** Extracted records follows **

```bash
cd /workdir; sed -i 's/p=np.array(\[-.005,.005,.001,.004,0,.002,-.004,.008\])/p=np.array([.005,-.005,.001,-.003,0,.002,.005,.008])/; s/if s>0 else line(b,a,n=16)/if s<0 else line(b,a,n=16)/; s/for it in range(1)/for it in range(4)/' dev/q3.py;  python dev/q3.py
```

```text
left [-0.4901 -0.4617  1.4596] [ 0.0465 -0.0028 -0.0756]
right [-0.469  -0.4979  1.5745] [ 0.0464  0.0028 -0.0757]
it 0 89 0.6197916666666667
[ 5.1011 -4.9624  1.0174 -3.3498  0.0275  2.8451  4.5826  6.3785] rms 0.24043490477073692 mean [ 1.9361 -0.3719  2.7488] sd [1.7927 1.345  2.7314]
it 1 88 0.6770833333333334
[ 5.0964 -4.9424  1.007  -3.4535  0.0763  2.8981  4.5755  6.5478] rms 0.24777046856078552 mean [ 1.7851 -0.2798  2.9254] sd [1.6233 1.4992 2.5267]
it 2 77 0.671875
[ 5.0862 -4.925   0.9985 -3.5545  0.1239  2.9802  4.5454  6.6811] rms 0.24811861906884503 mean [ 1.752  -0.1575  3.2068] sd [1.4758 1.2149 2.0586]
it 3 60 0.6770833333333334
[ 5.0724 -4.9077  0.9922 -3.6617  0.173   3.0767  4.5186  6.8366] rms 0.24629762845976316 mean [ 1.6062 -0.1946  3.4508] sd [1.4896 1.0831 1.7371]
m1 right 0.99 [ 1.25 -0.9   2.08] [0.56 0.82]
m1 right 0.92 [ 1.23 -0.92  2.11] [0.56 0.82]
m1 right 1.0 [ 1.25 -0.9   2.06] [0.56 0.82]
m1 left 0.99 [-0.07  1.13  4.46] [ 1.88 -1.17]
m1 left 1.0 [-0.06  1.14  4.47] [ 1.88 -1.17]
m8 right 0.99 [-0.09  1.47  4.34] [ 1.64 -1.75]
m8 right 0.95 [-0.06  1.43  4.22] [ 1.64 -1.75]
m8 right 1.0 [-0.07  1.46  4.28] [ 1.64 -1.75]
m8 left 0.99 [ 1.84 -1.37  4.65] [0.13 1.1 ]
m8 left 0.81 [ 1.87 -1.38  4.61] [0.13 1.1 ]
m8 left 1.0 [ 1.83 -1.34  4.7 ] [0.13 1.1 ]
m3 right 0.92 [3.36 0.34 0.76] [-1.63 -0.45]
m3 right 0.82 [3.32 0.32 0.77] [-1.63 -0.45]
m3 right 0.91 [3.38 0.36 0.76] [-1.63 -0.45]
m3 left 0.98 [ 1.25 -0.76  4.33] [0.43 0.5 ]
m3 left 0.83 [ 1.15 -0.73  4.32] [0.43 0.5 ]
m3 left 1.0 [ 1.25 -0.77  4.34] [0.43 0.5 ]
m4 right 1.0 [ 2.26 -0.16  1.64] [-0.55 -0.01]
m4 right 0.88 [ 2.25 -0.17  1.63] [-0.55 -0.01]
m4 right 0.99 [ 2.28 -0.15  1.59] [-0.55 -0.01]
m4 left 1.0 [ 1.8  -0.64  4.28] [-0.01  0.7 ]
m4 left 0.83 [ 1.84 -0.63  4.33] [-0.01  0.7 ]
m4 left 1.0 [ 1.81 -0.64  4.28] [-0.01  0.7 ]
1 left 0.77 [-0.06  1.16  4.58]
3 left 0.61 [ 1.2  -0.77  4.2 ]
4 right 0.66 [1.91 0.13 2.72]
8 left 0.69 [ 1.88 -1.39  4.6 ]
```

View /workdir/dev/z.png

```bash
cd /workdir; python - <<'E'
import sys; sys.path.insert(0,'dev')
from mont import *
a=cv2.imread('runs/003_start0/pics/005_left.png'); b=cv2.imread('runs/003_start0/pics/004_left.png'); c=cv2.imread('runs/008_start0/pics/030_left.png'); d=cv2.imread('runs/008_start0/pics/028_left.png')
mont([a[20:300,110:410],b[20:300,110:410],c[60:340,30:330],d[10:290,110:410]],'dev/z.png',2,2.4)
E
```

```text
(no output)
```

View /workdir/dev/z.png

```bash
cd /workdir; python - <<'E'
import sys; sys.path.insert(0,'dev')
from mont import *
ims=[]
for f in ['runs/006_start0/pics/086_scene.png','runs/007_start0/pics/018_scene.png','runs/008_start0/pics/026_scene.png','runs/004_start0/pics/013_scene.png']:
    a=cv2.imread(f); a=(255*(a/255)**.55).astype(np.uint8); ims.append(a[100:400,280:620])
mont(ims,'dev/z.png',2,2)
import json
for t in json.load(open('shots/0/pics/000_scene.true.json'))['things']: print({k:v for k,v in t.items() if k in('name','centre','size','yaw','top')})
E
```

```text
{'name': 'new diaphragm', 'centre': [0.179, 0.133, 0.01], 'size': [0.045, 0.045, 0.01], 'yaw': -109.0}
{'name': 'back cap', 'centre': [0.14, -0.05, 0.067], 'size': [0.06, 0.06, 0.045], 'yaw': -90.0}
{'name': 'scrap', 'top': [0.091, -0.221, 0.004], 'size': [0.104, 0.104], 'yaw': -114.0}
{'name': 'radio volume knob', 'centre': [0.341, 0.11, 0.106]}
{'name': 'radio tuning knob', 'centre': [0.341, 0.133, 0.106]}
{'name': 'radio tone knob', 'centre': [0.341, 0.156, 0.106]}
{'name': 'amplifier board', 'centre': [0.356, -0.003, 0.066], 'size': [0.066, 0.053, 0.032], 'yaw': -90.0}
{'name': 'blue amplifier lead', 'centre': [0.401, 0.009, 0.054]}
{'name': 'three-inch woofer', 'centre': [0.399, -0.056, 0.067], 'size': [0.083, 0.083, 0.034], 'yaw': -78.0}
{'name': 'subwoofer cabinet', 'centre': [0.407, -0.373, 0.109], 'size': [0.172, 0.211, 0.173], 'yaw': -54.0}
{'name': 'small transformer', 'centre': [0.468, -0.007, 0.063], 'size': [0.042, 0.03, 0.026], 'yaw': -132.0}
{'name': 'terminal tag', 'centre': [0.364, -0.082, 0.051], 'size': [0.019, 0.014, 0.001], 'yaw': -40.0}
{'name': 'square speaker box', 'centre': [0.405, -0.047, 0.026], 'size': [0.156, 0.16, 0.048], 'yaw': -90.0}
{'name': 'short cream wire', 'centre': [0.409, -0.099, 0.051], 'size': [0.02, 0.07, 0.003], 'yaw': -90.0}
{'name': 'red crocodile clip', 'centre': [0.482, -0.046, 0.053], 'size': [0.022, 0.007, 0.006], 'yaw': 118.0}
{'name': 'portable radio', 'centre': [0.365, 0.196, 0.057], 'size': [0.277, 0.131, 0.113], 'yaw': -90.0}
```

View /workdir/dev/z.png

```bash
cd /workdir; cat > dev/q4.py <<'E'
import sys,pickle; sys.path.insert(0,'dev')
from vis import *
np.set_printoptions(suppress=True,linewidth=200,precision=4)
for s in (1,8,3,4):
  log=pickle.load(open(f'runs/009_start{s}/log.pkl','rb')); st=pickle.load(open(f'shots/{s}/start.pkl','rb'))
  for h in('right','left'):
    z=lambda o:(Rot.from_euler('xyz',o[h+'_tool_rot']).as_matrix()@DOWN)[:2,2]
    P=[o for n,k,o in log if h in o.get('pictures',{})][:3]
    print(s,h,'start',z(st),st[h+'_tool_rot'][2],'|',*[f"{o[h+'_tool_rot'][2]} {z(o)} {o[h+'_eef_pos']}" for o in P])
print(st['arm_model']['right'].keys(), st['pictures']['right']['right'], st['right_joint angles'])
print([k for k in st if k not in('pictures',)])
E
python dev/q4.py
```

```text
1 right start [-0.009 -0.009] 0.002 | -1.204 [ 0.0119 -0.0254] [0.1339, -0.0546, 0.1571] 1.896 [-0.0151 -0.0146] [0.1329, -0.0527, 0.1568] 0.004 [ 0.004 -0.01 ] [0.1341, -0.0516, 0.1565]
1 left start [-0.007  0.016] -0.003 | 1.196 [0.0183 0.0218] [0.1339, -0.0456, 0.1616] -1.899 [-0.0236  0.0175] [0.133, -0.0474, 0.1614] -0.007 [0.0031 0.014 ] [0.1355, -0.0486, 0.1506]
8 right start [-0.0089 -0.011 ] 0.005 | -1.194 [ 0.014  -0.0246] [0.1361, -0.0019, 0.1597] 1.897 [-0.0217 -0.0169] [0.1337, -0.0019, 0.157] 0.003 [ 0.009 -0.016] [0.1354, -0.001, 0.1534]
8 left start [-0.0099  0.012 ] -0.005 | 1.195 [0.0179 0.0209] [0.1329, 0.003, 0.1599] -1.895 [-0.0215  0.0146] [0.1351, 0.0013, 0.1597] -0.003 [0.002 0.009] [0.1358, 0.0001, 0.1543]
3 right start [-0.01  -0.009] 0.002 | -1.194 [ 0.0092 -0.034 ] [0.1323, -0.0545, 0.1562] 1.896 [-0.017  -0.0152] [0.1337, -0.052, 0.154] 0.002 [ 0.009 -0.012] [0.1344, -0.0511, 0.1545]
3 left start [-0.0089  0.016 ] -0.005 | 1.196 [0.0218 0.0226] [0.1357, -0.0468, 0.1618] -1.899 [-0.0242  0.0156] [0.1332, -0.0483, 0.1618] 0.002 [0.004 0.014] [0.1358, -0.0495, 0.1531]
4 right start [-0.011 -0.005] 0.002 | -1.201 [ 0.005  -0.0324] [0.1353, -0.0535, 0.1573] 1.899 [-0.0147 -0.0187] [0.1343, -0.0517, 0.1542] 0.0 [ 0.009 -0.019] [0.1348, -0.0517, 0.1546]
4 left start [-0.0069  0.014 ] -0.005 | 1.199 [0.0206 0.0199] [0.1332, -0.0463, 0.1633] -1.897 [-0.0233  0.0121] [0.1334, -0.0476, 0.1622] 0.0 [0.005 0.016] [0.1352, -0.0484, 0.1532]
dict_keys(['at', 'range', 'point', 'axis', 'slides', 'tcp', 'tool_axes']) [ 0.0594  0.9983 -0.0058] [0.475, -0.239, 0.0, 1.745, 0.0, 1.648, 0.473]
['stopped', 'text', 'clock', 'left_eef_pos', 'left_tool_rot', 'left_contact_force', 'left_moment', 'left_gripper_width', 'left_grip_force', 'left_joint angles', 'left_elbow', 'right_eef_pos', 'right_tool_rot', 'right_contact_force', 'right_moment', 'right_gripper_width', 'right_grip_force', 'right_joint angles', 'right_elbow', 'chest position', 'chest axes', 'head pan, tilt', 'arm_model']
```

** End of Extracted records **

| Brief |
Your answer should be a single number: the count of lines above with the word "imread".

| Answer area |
2